La McLaren ha annunciato poco fa il proprio rientro full-time in IndyCar a partire dalla prossima stagione. La compagine guidata da Zak Brown dopo la debacle dell’ultima Indy 500 insieme al Carlin stava cercando un partner affidabile e competitivo e lo ha trovato nello Schmidt Peterson Motorsports.

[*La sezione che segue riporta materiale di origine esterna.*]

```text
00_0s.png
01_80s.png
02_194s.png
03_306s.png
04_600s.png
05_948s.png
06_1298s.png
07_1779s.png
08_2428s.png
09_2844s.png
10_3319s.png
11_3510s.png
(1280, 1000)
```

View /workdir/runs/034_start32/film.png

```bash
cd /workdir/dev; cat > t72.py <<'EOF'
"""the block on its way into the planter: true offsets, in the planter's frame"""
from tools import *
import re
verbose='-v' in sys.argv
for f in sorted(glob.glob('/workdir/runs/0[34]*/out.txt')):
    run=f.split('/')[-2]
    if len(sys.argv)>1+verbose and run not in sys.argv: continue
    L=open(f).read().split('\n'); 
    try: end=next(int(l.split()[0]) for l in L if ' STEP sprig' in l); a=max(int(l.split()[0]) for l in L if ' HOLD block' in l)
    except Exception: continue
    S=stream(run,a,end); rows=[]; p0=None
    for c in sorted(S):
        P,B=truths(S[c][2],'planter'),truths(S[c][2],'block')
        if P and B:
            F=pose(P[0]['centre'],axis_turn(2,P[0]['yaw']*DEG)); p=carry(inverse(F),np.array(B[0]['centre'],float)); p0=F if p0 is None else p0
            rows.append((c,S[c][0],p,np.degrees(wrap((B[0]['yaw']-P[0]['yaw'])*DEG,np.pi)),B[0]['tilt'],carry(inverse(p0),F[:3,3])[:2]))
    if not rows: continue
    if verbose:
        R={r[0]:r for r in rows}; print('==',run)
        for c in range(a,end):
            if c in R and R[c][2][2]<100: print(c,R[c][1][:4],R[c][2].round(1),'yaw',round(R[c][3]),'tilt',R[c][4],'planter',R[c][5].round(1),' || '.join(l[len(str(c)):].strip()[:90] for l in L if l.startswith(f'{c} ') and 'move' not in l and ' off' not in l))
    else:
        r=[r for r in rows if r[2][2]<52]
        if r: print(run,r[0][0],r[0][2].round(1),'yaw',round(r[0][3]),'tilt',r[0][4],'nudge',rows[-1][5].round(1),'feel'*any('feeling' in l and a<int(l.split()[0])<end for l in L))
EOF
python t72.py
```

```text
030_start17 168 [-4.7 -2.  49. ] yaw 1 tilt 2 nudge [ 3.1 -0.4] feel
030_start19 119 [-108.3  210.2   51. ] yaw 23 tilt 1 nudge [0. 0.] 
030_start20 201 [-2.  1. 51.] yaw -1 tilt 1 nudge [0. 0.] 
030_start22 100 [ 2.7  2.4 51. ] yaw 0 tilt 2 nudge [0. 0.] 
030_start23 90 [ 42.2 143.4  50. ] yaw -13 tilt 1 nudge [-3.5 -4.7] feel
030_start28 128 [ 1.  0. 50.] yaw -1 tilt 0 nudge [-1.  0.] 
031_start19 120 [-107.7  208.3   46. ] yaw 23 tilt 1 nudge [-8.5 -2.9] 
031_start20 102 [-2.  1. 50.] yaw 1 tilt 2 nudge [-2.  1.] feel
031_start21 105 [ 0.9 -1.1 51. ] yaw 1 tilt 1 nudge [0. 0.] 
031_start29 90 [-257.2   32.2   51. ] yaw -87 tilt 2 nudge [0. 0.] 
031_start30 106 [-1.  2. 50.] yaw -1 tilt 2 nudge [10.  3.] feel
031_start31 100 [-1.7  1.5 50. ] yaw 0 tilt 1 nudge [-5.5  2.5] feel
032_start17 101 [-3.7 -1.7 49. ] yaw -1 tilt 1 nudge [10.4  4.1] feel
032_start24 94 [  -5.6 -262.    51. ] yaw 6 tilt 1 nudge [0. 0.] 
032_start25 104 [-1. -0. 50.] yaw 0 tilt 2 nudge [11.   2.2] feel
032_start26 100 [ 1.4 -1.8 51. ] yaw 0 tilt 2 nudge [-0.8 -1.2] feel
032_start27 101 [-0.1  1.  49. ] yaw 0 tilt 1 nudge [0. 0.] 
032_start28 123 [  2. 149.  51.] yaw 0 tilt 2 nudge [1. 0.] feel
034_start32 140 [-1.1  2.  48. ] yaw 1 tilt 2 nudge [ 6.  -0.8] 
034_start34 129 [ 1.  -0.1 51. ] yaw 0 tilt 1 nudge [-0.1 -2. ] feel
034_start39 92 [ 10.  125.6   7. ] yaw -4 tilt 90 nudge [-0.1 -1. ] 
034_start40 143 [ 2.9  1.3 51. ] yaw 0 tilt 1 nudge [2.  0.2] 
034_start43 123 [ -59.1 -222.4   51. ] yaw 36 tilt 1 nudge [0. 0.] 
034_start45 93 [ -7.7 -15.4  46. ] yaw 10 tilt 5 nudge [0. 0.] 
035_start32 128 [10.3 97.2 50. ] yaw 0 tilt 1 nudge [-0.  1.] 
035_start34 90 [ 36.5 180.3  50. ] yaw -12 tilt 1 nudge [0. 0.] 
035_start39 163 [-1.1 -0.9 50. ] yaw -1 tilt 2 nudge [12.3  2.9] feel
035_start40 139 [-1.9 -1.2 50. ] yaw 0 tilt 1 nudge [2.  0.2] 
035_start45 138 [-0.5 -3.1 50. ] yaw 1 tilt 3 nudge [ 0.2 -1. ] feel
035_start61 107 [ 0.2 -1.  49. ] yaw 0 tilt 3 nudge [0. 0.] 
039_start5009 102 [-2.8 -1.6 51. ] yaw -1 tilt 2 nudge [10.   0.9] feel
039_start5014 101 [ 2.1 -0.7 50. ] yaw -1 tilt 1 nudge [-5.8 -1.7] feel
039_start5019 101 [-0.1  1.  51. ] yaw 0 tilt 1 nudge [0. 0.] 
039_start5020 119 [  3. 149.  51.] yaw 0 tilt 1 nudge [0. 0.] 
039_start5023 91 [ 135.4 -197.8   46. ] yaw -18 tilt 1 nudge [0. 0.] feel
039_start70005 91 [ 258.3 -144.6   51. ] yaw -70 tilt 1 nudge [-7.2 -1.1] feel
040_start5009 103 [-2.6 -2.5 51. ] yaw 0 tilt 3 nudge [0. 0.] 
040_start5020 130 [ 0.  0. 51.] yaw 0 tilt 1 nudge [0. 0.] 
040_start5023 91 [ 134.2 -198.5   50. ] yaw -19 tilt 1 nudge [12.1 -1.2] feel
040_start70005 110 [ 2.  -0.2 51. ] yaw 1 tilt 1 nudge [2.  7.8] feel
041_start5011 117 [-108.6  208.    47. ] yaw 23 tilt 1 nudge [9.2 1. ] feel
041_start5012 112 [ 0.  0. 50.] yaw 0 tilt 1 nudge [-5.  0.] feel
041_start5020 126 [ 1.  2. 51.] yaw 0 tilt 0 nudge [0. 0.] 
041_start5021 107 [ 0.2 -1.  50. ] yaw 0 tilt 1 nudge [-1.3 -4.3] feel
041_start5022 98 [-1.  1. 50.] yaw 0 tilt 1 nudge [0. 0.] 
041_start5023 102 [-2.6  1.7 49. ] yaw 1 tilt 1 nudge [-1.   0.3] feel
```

La nuova squadra prenderà il nome di Arrow McLaren Racing SP e usufruirà dei motori Chevrolet, storico partner delle vetture color papaya in Can-Am, al posto degli Honda fin qui utilizzati dal team.

Sarà mantenuto tutto il personale dell’SPM, con l’aggiunta di nuovo personale e strutture McLaren, comprese le due DW12 acquistate per il recente effort ad Indianapolis.

Dal punto di vista dei piloti nulla di confermato, anche se la situazione contrattuale di free agent di Marcus Ericsson e James Hinchcliffe era nota da tempo. Per quest’ultimo, sposo novello nonchè legato a filo doppio al motorista giapponese, potrebbero aprirsi le porte di una terza macchina al RLL. Da segnalare che l’impegno di predisporre una macchina per Robert Wickens, se e quando sarà in grado di tornare alla guida di una monoposto IndyCar, verrà onorato.

E Alonso? Per l’asturiano, che attualmente non ha ancora impegni sicuri in calendario da qui al 2020, potrebbe esserci una terza entry ad Indianapolis per tentare ancora una volta la caccia alla Triple Crown con un team tra i più veloci.

Nel frattempo, con il vincitore dell’ultima Indy 500, Simon Pagenaud, impegnato in tour promozionale nella nativa Francia in compagnia del voluminoso Borg-Warner Trophy, si sono svolti i test collettivi di Portland e la star della Indy Lights Rinus van Kalmthout, meglio conosciuto come Rinus VeeKay, ha potuto assaggiare per la prima volta le monoposto più veloci del pianeta grazie all’Ed Carpenter Racing.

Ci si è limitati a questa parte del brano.